Considérant qu’à supposer même que les dispositions légales qu’ils invoquent aient un caractère d’ordre public, les recourants ne démontrent pas en quoi la sentence par laquelle le tribunal arbitral qui avait reçu mission de statuer en amiable compositeur, a d’une part alloué aux sociétés du groupe ITM, parties à l’instance arbitrale, en exécution des stipulations contractuelles liant les

parties, les sommes dont la société SURQUOIT était redevable en sa qualité de débiteur principal et Monsieur B en vertu d’un engagement de caution solidaire qu’il ne contestait pas, d’autre part rejeté la demande de nullité du contrat d’enseigne enfin fixé le montant de la réparation due par ITM Entreprises à la société SURQUOIT à raison du manquement de cette dernière à son obligation de délivrer une information loyale sur le potentiel réel de la zone de chalandise, méconnaît les dispositions en cause;

Qu’en réalité sous couvert du moyen, les recourants entendent obtenir la révision au fond de la sentence laquelle est interdite au juge de l’annulation.

Sur le troisième moyen d’annulation tiré du défaut de motivation de la sentence arbitrale (article 1492 6° du Code de procédure civile).
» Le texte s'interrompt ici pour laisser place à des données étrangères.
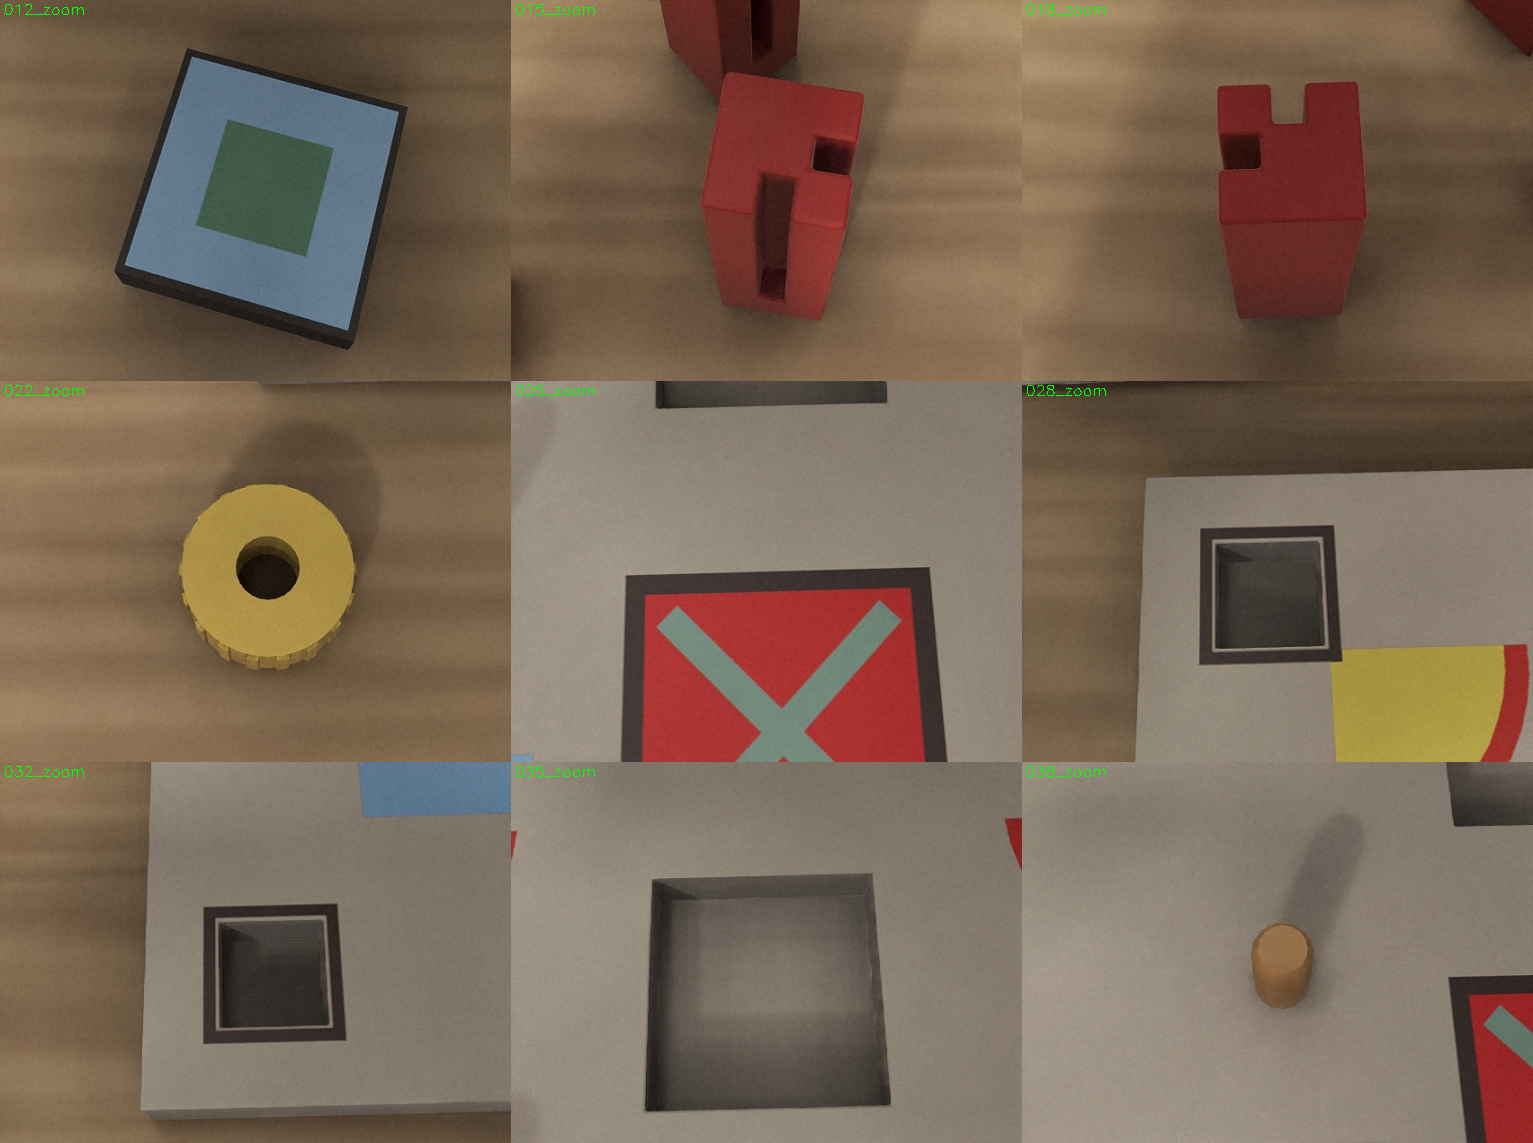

Les recourants qui considèrent que la demande de nullité de l’intégralité de l’engagement relatif au contrat d’enseigne pour dol emporte obligatoirement contestation de l’engagement de caution de Monsieur BT, relèvent que la sentence arbitrale laisse apparaître deux motifs contradictoires, ce qui équivaut à une absence de motifs, en précisant que le cautionnement n’est pas contesté et que la nullité de la convention pour dol est demandée. Ils soulignent par ailleurs qu’une autre contradiction de motifs ressort également de ce que la sentence arbitrale pour justifier l’exigibilité par les sociétés du groupement de diverses sommes dues, énonce que l’exécution du contrat démontre la validité du consentement de la société SURQUOIT et de Monsieur B tout en relevant l’existence d’un vice du consentement justifiant l’indemnisation partielle de la Société SURQUOIT et de Monsieur B pour manquement au principe de la loyauté.

Considérant qu’il résulte du texte de la sentence que le tribunal arbitral qui avait reçu mission de statuer en équité, s’est expliqué précisément sur les motifs qui l’ont conduit à condamner in solidum la Société SURQUOIT et Monsieur B au paiement aux différentes sociétés du groupe ITM, des sommes dues en vertu de leurs engagements contractuels respectifs, à rejeter au regard de la tardiveté de l’action la demande de nullité du contrat d’enseigne exécuté sans interruption jusqu’à sa résiliation et à réparer par l’octroi de dommages-intérêts, le préjudice consécutif au manquement d’ITM à son obligation de loyauté contractuelle, pour avoir dissimulé une étude prospective réalisée en 1999;

Que le moyen tiré du défaut de motivation ne peut, dès lors, qu’être écarté, les recourants entendant, en réalité sous couvert de celui-ci, inviter la cour à substituer sa propre appréciation à celle des arbitres sur l’effet des manquements relevés à l’encontre de ITM sur la validité des conventions liant les parties;

Considérant que pour les motifs qui précédent, le recours doit être rejeté ;

Considérant que les recourants qui succombent doivent être condamnés aux dépens sans pouvoir prétendre à l’application de l’article 700 du Code de procédure civile et doivent être condamnés sur ce fondement au paiement d’une somme de 7.000,00 €;

Condamnée
Décision de la cour d’appel

Décision de la cour d’appel

PAR CES MOTIFS

Rejette le recours en annulation formé par Monsieur B, la société SURQUOIT, la SELARL WEIL & GUYOMAR agissant en qualité d’administrateur judiciaire, et la SELAS KOCH et associés agissant en qualité de mandataire judiciaire à l’encontre de la sentence arbitrale rendue à Paris le 13 décembre 2013, dans l’instance les opposant aux sociétés ITM ENTREPRISES, ITM EST, ITM EQUIPEMENT DE LA MAISON, REGIEX, STIME et à l’association l’UNION DES MOUSQUETAIRES;

Condamne in solidum Monsieur Christophe B, la société SURQUOIT, la SELARL WEIL & GUYOMAR agissant en qualité d’administrateur judiciaire, et la SELAS KOCH et associés agissant en qualité de mandataire judiciaire aux dépens et au paiement aux sociétés ITM ENTREPRISES, ITM EST, ITM EQUIPEMENT DE LA MAISON, REGIEX, STIME et à l’association l’UNION DES MOUSQUETAIRES, prises ensemble, la somme de 7.000 euros en application de l’article 700 du Code de procédure civile.